1945: Robert Brasillach, intellectual traitor

3 comments February 6th, 2009 Headsman

On this date in 1945, and notwithstanding a partial outcry in French literary circles, fascist intellectual and Vichy collaborator Robert Brasillach was shot for treason in Montrouge.

Novelist, journalist and llitterateur Robert Brasillach (English Wikipedia entry | French) was the “James Dean of French fascism,” fashionable apostle of the interwar fascist movement Action Française.

A proper James Dean dies young, which fate was supplied courtesy of Brasillach’s editorship of the anti-semitic rag Je Suis Partout (“I Am Everywhere”) and enthusiastic support of the Vichy government.

Inasmuch as his collaboration had been in the form of ideas propagated, Brasillach’s case engaged the French polity in the challenging question of whether “intellectual crime” — and even “intellectual treason” — could exist categorically.

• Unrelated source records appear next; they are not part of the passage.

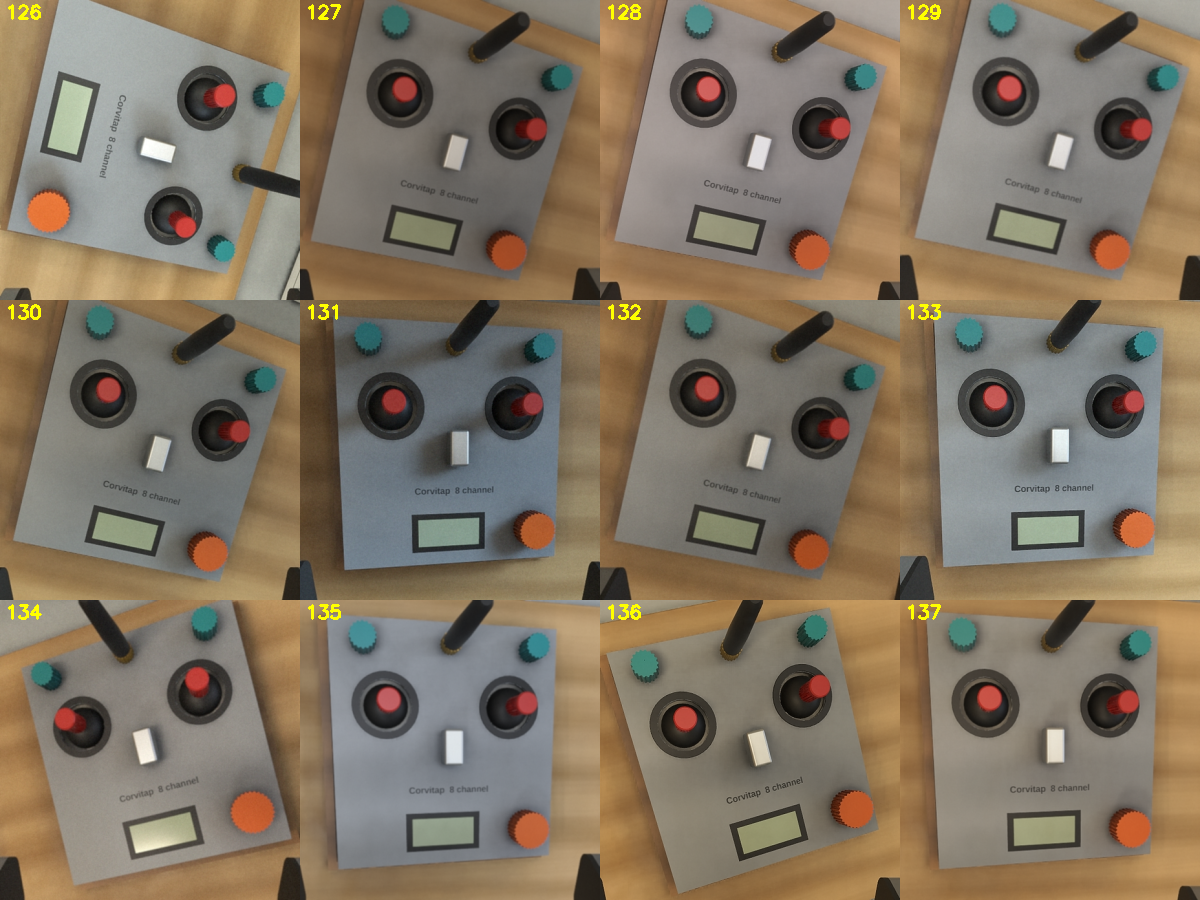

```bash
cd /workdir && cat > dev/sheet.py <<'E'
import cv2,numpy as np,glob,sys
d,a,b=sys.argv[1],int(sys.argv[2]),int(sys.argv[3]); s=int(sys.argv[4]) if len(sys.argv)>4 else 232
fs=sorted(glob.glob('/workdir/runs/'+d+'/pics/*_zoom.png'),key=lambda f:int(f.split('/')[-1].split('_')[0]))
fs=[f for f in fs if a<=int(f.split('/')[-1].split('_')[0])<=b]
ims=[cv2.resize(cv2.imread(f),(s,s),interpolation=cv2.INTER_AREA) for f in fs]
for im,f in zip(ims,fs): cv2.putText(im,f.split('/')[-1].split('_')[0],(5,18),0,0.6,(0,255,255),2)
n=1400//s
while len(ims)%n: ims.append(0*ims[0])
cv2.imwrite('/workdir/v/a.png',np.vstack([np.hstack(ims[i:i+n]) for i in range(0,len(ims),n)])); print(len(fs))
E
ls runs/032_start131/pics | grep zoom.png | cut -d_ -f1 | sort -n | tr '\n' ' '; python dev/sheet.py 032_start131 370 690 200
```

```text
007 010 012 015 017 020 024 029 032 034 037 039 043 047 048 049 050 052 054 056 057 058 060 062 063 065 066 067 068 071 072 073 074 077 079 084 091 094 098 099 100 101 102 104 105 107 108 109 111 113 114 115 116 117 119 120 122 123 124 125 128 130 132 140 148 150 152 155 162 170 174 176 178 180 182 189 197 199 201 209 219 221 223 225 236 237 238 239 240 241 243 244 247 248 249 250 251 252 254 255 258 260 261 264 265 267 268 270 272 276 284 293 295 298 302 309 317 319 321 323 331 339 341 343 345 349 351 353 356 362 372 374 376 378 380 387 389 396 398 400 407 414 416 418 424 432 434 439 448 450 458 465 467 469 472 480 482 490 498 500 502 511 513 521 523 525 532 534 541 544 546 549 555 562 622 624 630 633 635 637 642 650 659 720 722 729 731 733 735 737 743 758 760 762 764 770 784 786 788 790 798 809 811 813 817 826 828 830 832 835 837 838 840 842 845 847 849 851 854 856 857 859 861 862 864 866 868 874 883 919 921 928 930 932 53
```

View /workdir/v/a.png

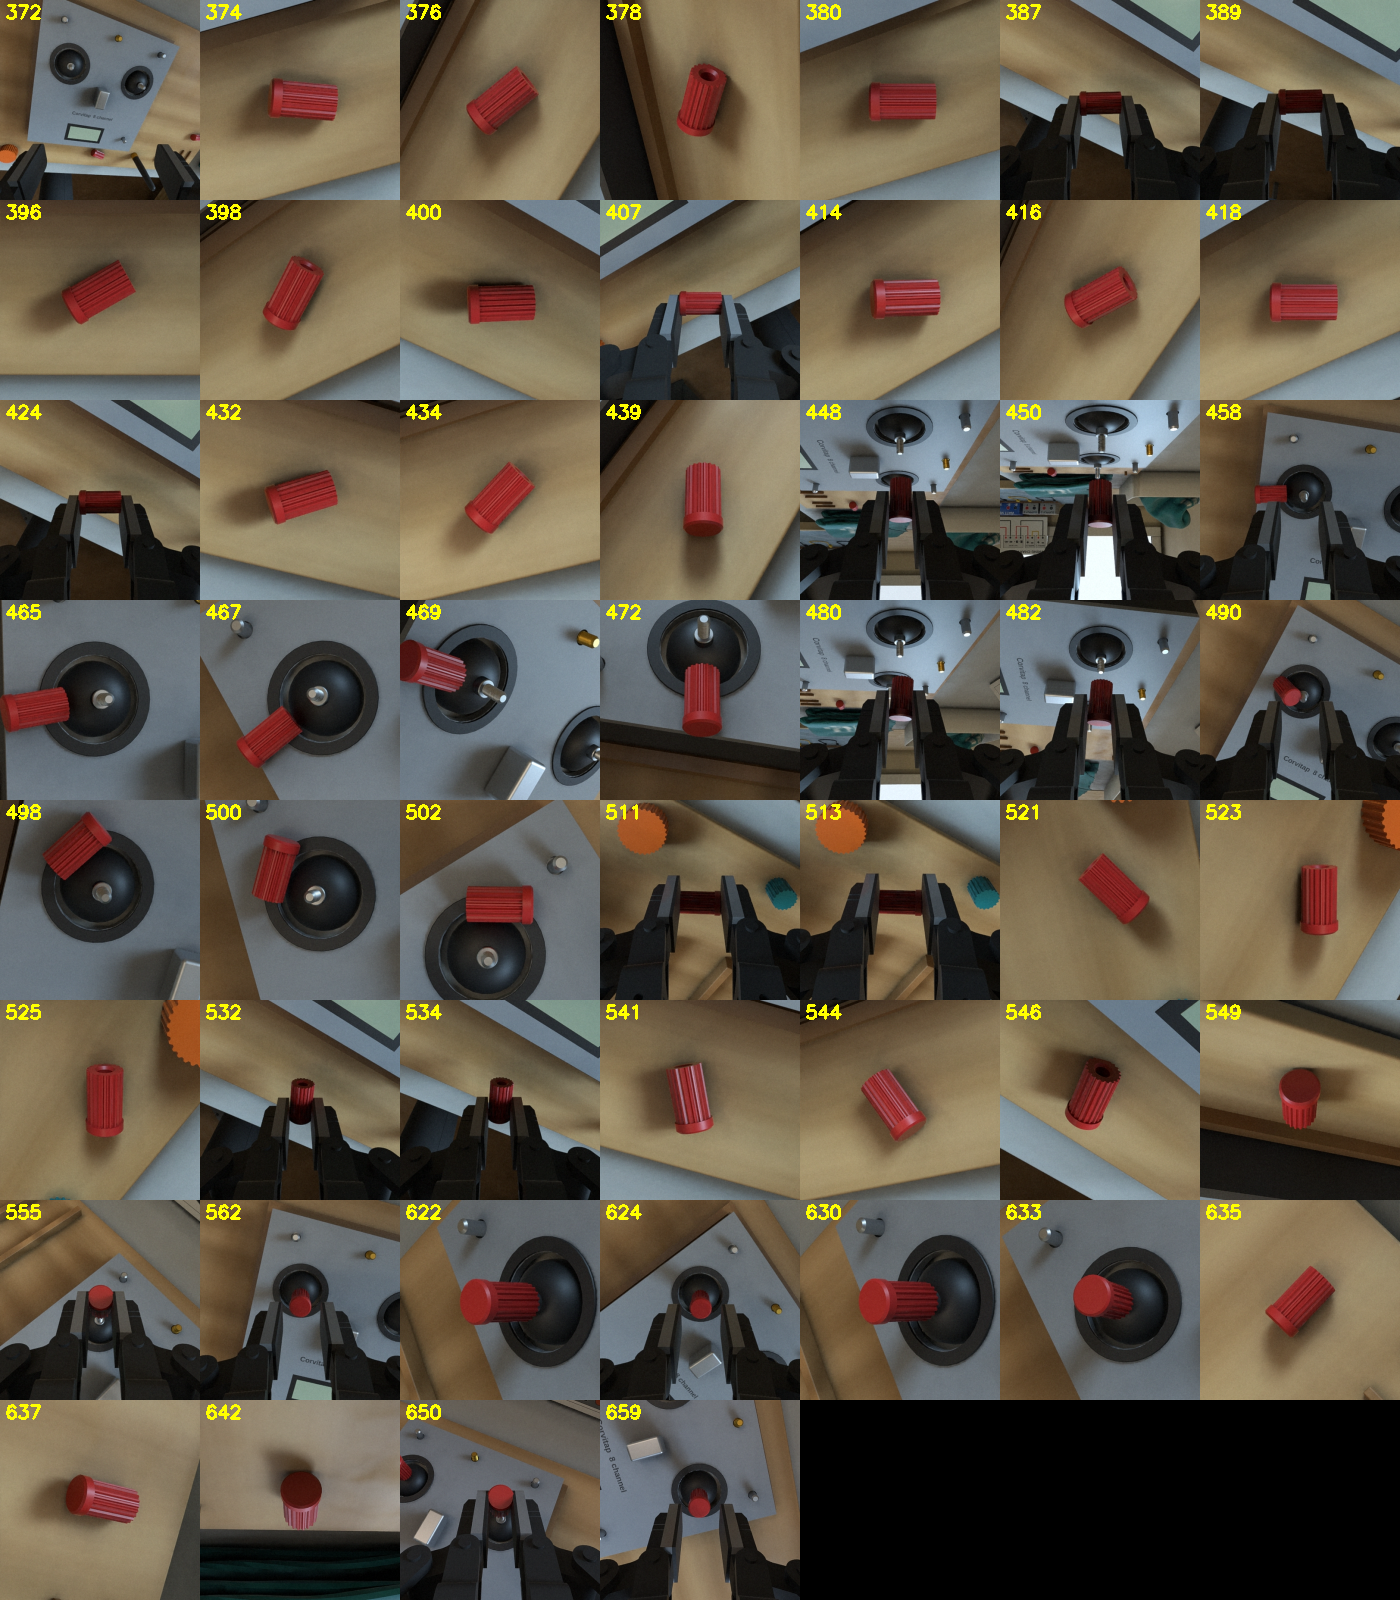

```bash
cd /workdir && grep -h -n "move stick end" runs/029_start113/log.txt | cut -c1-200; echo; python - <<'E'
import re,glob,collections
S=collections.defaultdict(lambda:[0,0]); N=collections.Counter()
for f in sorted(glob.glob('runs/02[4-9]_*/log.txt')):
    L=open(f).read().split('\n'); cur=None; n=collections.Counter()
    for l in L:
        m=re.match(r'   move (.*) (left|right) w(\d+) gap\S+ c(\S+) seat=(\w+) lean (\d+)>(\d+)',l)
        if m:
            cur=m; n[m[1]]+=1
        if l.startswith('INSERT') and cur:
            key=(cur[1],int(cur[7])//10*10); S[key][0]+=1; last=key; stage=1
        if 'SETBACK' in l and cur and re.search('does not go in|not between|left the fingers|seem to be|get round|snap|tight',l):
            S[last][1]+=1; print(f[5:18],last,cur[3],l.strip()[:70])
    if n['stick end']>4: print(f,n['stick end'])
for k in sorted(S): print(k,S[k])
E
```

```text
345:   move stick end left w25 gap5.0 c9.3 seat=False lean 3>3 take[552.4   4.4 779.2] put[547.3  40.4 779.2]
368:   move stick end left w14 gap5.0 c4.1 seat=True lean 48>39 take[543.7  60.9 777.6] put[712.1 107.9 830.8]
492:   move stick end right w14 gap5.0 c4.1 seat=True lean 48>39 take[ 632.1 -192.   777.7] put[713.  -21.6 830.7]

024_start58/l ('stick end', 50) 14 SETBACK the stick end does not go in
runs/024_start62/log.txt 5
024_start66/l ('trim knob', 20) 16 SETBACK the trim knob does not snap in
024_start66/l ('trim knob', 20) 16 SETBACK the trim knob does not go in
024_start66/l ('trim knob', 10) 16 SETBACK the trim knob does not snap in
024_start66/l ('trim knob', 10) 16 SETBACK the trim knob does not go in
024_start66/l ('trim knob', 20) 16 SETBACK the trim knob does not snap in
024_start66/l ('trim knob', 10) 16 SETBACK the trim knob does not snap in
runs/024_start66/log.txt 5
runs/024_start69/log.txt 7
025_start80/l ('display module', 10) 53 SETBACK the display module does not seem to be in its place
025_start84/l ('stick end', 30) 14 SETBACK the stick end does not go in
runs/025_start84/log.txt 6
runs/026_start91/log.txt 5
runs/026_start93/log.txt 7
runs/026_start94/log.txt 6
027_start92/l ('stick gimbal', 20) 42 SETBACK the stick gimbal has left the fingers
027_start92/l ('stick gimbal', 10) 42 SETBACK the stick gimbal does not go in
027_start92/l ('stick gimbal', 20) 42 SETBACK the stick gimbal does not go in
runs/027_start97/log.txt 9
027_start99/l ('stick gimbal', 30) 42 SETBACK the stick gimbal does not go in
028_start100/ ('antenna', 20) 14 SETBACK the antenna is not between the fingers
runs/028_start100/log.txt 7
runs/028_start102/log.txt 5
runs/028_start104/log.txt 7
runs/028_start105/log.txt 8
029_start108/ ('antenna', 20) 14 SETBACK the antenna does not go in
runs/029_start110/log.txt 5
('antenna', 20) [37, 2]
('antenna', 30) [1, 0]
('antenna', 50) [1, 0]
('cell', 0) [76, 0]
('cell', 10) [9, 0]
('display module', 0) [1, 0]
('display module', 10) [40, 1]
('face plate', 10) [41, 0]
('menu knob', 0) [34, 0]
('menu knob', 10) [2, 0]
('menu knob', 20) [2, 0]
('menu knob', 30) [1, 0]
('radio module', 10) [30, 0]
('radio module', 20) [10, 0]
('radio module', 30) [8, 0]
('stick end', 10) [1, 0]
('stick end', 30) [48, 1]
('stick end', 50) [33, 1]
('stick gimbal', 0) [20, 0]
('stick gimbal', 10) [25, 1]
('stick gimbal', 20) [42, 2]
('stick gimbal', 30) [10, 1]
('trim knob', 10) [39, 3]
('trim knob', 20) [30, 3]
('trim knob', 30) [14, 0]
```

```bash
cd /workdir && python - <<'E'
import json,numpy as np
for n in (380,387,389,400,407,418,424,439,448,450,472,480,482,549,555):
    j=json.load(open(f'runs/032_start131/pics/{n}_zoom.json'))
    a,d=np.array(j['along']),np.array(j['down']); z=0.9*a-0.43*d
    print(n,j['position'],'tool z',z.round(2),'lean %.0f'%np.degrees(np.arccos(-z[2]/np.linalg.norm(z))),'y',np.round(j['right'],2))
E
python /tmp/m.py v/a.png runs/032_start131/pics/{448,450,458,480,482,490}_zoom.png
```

Given another year, when occupation was not so fresh a memory and the Nazis were no longer knocking at the door, the puzzle would probably not have been a life and death one.

But then, ideas are sometimes life and death matters themselves, and nowhere is that more true than in France.

Many anti-fascist intellectuals appealed to de Gaulle for Brasillach’s life — many, but not all. Death penalty opponent Albert Camus signed the petition for clemency; Jean-Paul Sartre and Simone de Beauvoir refused.

Between fellow-feeling among the literary set, ideological enmity, and the searing experience of the occupation only just lifted lay a test for the conscience of many a French thinker — aphorized by the very words de Gaulle would use in turning aside the appeal.

“Talent is a responsibility.”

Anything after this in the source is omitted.